Setting vocational training free
State-run TAFEs need autonomy for vocational education to thrive, but government control is tightening and will only hide system problems.
The problems facing vocational education in Australia are well known and serious – falling per student funding, regulatory failures, student VET FEE-HELP rorts – but the instinct of some state governments to take greater control and centralise their public TAFEs won’t work.
Across state and territory governments, with the exception of Victoria, public TAFE is losing autonomy and being merged into conglomerates which means they can be more easily controlled by state departments. The idea is that it will make the TAFEs more efficient, but that is misguided.
What we need to do is give TAFEs more independence so they can thrive as businesses in the more open markets for training subsidies. That would put new onus on governments to take responsibility for gaps in services when the market fails. It would force governments to provide targeted funding to support the diverse needs of students, industry and the regions that could then be met by diverse and autonomous providers.
In what is the first attempt to classify Australia’s vocational sector, we at the LH Martin Institute have produced detailed profiles of 35 public and private providers who are among the biggest providers in the country of publicly funded VET. One of the key findings is that across NSW, Queensland, South Australia and Western Australia, TAFEs are becoming conglomerates under centralised corporate structures.
But a large conglomerate doesn’t mean it will be more efficient.
It may mean less managers at the top levels, but often those managers will simply be paid a lot more, and in my experience, in larger organisations it is the corporate and administrative staff numbers that grow while pressure is put on teaching staff to reduce costs.
Larger organisations are also ineffective. It is true that organisations have a critical size, but wholesale mergers aren’t useful. The entities become too big. The end result will be that students and industry will lose out. Service levels and quality will decline as the conglomerate TAFE simply makes do with less.
The benefits of autonomy are obvious in Victoria where there are 12 independent TAFEs and 4 Dual Sector Universities. Our profiling makes it clear that it is the Victorian TAFEs who have had higher levels of autonomy over a long period that have grown international student markets, and are rapidly expanding their higher education delivery.

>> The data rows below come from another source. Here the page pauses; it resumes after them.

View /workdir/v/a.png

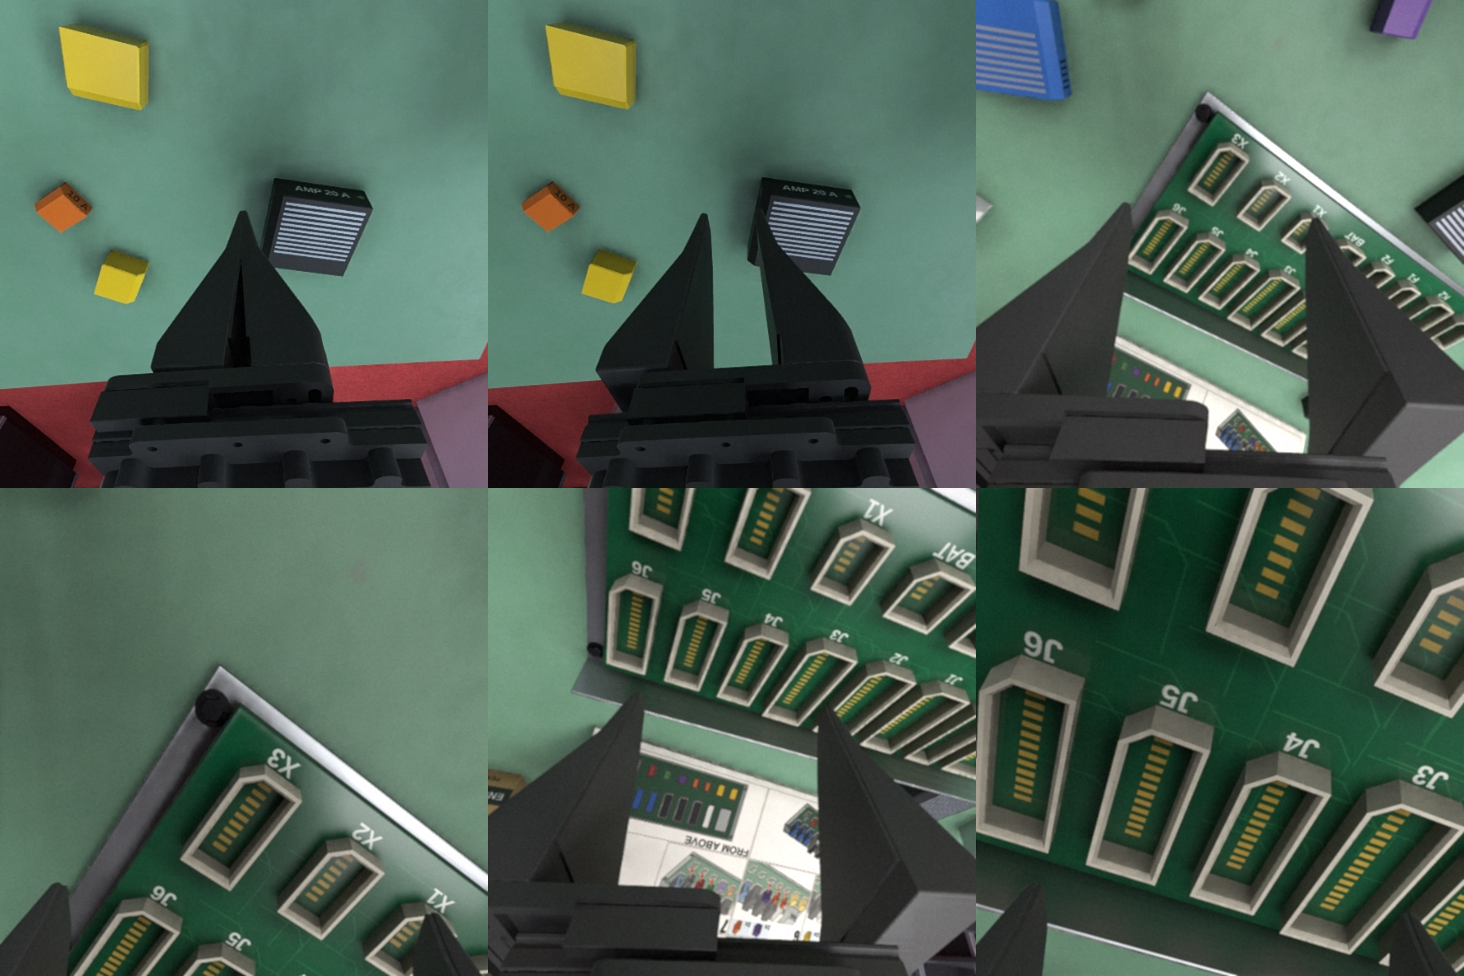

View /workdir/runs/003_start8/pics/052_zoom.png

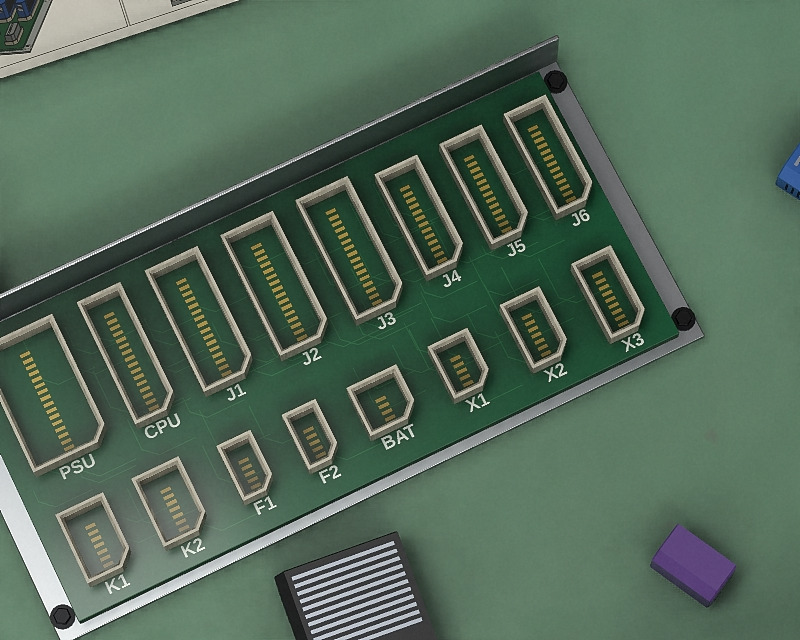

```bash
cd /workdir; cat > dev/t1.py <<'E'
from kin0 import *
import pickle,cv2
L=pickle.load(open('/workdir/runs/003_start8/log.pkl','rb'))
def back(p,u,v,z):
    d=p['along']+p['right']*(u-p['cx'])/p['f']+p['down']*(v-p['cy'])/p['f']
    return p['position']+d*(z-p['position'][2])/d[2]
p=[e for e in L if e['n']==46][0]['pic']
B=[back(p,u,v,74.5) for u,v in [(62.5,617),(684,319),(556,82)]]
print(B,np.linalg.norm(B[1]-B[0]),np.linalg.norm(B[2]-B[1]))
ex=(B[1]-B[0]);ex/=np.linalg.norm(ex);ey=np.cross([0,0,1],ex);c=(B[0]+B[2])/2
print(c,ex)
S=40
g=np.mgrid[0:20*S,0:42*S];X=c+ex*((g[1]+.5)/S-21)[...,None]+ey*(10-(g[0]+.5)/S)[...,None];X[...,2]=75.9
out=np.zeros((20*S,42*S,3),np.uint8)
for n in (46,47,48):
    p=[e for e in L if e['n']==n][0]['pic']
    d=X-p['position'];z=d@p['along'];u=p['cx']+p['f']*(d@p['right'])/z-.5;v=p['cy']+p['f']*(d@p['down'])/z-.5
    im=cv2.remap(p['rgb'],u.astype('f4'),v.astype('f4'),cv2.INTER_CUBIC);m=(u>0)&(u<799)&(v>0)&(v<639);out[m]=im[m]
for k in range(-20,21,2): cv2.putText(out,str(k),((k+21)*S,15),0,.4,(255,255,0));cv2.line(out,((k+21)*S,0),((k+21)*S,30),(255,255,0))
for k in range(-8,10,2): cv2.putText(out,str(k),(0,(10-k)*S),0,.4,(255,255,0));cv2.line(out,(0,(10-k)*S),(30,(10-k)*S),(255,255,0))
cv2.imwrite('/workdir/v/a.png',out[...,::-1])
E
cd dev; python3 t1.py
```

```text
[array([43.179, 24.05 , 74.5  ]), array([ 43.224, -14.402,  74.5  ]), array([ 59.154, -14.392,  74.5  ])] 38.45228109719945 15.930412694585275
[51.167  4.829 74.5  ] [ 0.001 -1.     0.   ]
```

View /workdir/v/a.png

For example, Victoria’s specialist hospitality TAFE William Angliss has a strong international reputation. In contrast South Australia’s similar Regency TAFE had an equally strong reputation but it has been lost in the larger TAFE SA conglomerate. TAFE in Western Australia had Institutes with strong brands and industry focus such as Challenger and Central and this is being lost. And in Western Australia the TAFE sector is actively discouraged from maintaining international business and from expanding into higher education.
Outside Victoria, TAFEs increasingly lack control over their assets and their employees. As TAFEs become conglomerates, management decision-making will inevitably be pushed upwards away from the staff that are closest to students and industry partners. It means these organisations will become less responsive to the needs to those they are serving.
local and industry connection
A TAFE conglomerate will also struggle to maintain the close relations with industry that is the hallmark of the sector. Industry has a real say in TAFE qualifications and assessment, and many TAFE students are working in their industries while they study. But when there is a restructure and an amalgamation, business and industry relationships are lost as key staff are moved or removed.
Regional communities will also be worse off as local TAFEs are taken into larger, metropolitan-based organisations. There will be a reduction in regional face-to-face provision because of cost, and regional campuses will be closed and students will be expected to travel into the suburbs and cities to access TAFE.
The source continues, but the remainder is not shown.